Segundo a Environment Agency (EA), a agência ambiental da Inglaterra e País de Gales, já são 45 espécies de peixe circulando regularmente no rio, considerado biologicamente morto em 1957 pelo Museu de História Natural de Londres. O total sobe para 122, se incluídas as espécies que visitam o rio irregularmente. A diversidade vem aumentando desde os anos 80, quando a qualidade da água melhorou radicalmente graças a um intenso programa de saneamento e despoluição.
Uma amostra desse renascer da vida selvagem no Tâmisa apareceu nas redes de pesca, no último domingo de julho de 2010. Os biólogos da agência ambiental e voluntários da Thames21, uma entidade que desenvolve projetos educativos e de limpeza do rio, ministraram uma aula pública para dezenas de voluntários, num dia típico do verão londrino, de muito calor e céu nublado. Os visitantes procuravam vestígios arqueológicos na praia formada pela maré baixa junto à Torre de Londres, antiga residência da realeza inglesa, e logo se aglomeraram para ver o resultado da coleta. Em alguns minutos, a rede jogada no rio voltou com exemplares jovens: uma perca-do-mar (Dicentrarchus labrax); um rútilo (Rutilus rutilus) e um eperlano (Osmerus eperlanus), ambos parentes da carpa, além de uma espécie de camarão (Palaemon longirostris), semelhante ao pitu brasileiro.
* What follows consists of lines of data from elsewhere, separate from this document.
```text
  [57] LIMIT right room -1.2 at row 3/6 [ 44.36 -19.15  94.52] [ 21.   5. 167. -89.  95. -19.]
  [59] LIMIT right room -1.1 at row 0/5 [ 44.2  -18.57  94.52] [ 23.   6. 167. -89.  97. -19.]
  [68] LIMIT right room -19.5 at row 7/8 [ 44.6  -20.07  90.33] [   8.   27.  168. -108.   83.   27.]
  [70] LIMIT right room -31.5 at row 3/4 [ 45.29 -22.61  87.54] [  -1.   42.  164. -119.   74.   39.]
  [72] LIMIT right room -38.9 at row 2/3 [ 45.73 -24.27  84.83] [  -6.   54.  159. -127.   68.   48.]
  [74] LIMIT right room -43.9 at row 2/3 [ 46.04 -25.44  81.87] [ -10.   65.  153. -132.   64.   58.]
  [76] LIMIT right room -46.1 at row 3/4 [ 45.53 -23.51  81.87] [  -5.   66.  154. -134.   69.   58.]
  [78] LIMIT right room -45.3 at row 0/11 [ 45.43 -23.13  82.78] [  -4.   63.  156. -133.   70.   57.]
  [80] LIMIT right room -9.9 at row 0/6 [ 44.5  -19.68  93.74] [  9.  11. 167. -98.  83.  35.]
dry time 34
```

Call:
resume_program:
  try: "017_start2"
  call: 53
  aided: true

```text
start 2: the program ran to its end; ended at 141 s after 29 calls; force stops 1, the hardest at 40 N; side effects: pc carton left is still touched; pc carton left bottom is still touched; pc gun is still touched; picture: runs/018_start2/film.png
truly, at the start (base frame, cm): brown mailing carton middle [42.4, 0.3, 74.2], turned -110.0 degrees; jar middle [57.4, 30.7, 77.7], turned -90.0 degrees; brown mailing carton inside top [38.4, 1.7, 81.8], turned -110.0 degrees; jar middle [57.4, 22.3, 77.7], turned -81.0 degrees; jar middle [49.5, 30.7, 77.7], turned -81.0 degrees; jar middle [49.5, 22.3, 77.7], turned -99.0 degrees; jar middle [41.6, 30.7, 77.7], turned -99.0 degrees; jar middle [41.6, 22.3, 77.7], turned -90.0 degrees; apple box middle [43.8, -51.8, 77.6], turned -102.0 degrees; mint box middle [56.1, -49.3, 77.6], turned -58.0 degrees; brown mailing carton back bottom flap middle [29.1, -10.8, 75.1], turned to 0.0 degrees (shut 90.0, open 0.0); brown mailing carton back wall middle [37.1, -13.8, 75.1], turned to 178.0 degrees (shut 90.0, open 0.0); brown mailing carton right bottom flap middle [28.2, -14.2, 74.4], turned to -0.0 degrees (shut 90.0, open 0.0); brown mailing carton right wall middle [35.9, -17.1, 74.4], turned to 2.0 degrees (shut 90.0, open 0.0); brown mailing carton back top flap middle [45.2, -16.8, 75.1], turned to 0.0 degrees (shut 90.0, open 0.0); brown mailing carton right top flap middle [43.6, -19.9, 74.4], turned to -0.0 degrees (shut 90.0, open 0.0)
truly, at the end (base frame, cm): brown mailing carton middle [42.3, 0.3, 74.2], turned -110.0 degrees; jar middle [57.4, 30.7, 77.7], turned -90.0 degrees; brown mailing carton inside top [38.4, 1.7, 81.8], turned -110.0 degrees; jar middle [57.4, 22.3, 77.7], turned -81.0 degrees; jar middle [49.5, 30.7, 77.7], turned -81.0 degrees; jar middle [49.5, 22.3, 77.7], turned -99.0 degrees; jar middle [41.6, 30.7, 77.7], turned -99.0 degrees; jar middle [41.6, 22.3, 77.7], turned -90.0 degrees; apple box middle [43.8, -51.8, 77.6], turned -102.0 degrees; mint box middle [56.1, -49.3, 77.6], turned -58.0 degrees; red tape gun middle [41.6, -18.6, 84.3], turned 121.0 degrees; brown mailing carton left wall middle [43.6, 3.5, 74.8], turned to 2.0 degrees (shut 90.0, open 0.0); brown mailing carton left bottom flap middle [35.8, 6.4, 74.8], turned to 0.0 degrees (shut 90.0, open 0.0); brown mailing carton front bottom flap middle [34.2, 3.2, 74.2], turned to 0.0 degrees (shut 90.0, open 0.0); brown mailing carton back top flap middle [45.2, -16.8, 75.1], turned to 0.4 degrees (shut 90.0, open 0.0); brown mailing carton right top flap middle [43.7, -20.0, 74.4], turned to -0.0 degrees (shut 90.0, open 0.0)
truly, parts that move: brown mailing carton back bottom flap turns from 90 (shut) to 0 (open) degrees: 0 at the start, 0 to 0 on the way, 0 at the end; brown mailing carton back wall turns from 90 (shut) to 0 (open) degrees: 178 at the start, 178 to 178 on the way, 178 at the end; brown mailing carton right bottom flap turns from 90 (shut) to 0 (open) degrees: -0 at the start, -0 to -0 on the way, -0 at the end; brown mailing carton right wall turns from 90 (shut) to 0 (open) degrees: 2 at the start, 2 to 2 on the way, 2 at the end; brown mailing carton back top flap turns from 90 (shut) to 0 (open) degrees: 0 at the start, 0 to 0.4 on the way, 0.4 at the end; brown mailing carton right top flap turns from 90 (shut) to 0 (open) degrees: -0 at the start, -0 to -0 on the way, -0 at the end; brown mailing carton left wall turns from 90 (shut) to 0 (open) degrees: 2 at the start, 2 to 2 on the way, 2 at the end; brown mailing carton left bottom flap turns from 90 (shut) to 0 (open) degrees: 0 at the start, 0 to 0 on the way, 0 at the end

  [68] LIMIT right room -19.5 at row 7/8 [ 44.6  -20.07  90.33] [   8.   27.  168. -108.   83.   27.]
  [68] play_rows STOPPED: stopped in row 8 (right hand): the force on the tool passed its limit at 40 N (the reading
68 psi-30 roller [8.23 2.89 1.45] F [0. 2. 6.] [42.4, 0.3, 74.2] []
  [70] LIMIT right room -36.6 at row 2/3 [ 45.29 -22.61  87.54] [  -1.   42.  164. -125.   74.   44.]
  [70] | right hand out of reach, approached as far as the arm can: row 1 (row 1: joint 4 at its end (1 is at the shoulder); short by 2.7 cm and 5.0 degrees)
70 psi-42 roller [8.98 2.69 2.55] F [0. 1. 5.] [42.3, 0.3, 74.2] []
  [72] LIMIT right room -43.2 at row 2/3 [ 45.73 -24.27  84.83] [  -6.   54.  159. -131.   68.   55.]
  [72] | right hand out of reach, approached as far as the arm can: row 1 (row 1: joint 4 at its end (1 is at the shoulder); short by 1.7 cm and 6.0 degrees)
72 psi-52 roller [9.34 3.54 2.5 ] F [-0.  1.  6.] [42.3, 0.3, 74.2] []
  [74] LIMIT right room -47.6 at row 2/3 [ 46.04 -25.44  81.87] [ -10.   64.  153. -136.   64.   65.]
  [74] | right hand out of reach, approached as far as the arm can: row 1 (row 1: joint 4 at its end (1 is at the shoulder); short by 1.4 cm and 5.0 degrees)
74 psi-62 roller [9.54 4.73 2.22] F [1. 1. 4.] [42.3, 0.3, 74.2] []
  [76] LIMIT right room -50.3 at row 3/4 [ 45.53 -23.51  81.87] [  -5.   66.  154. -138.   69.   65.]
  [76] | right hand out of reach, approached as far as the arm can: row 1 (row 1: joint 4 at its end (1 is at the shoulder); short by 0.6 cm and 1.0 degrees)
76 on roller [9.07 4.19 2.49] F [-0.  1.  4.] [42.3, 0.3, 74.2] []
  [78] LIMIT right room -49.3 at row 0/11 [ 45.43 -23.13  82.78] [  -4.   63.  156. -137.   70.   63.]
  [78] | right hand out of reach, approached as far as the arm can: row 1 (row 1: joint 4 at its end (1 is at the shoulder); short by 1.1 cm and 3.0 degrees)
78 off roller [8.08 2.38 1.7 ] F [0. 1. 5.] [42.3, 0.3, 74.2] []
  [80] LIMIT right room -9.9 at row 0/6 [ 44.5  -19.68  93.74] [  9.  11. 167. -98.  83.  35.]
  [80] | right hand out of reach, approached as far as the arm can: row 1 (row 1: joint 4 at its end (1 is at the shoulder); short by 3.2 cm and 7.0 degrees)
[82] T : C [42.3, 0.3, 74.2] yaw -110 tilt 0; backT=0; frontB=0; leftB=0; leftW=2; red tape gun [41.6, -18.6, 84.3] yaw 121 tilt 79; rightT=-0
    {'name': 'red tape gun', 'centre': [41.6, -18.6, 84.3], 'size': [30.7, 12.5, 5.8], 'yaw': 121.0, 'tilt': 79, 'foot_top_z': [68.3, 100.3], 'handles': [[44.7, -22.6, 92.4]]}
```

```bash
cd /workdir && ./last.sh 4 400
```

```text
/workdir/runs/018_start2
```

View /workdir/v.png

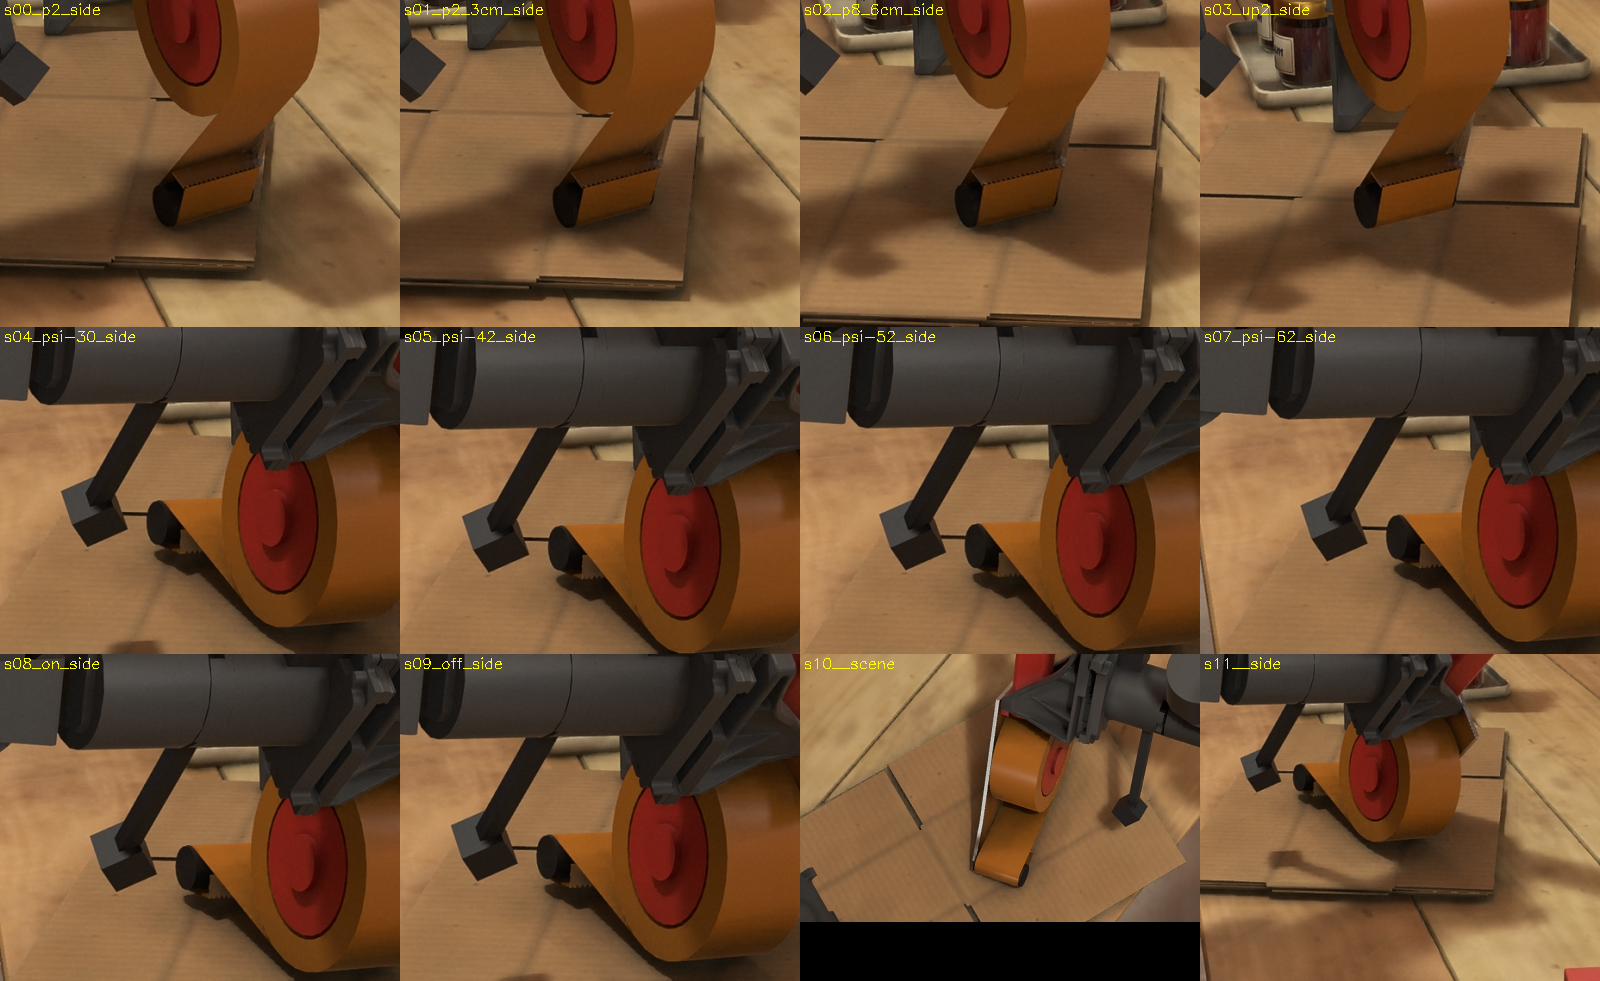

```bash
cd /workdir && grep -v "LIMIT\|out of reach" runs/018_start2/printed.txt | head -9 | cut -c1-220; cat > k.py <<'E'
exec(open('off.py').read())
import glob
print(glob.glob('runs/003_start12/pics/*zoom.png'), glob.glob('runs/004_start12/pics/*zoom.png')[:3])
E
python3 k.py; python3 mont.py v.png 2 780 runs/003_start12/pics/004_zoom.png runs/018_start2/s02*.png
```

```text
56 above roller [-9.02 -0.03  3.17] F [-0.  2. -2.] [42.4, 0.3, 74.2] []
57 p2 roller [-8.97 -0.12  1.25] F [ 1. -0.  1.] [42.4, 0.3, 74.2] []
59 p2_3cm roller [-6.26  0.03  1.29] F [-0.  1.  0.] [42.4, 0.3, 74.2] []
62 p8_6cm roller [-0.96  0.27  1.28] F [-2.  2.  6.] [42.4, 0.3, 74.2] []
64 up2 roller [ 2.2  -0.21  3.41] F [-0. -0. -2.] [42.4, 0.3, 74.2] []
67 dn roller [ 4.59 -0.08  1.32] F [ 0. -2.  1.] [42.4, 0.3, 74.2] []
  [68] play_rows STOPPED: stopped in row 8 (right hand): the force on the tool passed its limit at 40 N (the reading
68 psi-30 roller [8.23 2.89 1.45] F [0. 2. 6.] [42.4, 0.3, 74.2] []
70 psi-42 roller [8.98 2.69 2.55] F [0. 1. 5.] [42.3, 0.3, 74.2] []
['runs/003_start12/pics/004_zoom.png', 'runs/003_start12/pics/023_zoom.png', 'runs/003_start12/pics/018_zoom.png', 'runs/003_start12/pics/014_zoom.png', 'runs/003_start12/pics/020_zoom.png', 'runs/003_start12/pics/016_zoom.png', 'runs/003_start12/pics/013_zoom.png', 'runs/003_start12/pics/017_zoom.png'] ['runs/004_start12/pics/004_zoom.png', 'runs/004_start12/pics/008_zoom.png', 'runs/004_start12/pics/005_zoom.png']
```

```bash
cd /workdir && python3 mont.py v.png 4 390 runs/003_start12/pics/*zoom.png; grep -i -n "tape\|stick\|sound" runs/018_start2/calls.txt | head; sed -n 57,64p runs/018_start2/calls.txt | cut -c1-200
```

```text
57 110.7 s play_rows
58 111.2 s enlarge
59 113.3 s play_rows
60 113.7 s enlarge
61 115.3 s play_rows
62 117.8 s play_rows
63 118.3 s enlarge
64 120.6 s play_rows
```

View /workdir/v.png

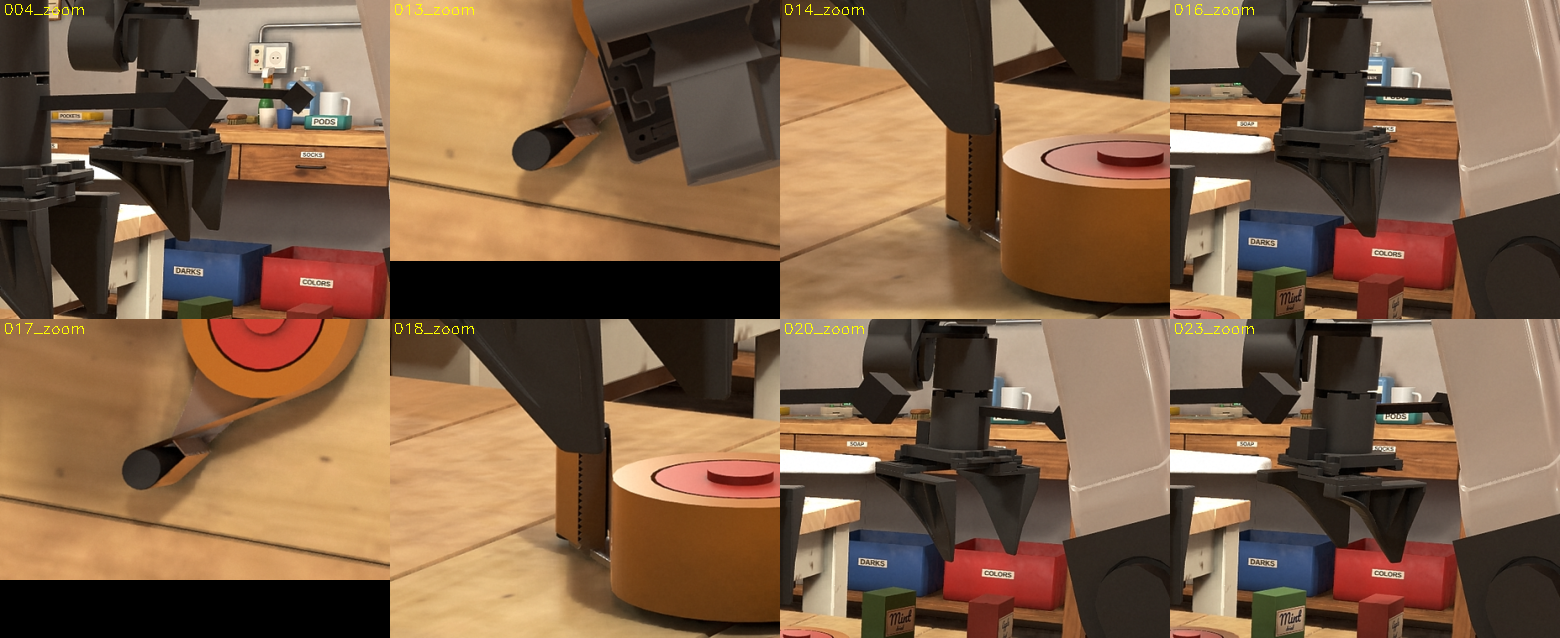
Algumas pessoas ficaram frustradas, pois esperavam um amontoado mais considerável de peixes, de tamanho mais atraente do que os quatro diminutos espécimes. “Mas, justamente por serem recém-nascidos, esses peixes funcionam como excelentes indicadores de que a qualidade da água do Tâmisa de fato melhorou substancialmente”, explicou Tom Cousins, biólogo da EA. O fato de serem jovens indica que nasceram no rio, sinal de água saudável e alimento suficiente (plânctons e invertebrados). O Tâmisa é um dos mais importantes e estratégicos berçários de pescado na Europa, e volta a contribuir para a conservação dos estoques do Mar do Norte.
Muitos londrinos ainda não acreditam que seu lendário rio é hoje mais limpo do que 150 anos atrás e abriga uma diversa e volumosa fauna aquática. “Ainda vai levar um longo tempo para que a nova realidade do Tâmisa se transforme em percepção pública”, afirma Mark Lloyd, diretor da Thames21.
O retorno de antigos habitantes ou visitantes inclui tanto peixes – um tipo de linguado (Platichthys flesus), um tipo de savelha (Alosa fallax) e as espécies apanhadas na “aula” da agência ambiental – como mamíferos aquáticos há muito desaparecidos: a lontra européia (Lutra lutra), a rara foca-cinza (Halichoerus grypus), a foca-do-porto (Phoca vitulina), o golfinho-nariz-degarrafa (Tursiops truncatus), a baleiapiloto (Globicephala melaena) e a marsopa (Phocoena phocoena) e ainda uma espécie terrestre, o rato-docampo (Arvicola terrestris).
E há visitantes incomuns, vindos do mar: em junho, a mídia britânica noticiou euforicamente o aparecimento de um cavalo-marinho nas águas salgadas do estuário, a leste de Londres. Foi a primeira vez que a espécie apareceu no rio desde 1976! A par da melhora na qualidade da água, o aquecimento do rio pode ter atraído o animal.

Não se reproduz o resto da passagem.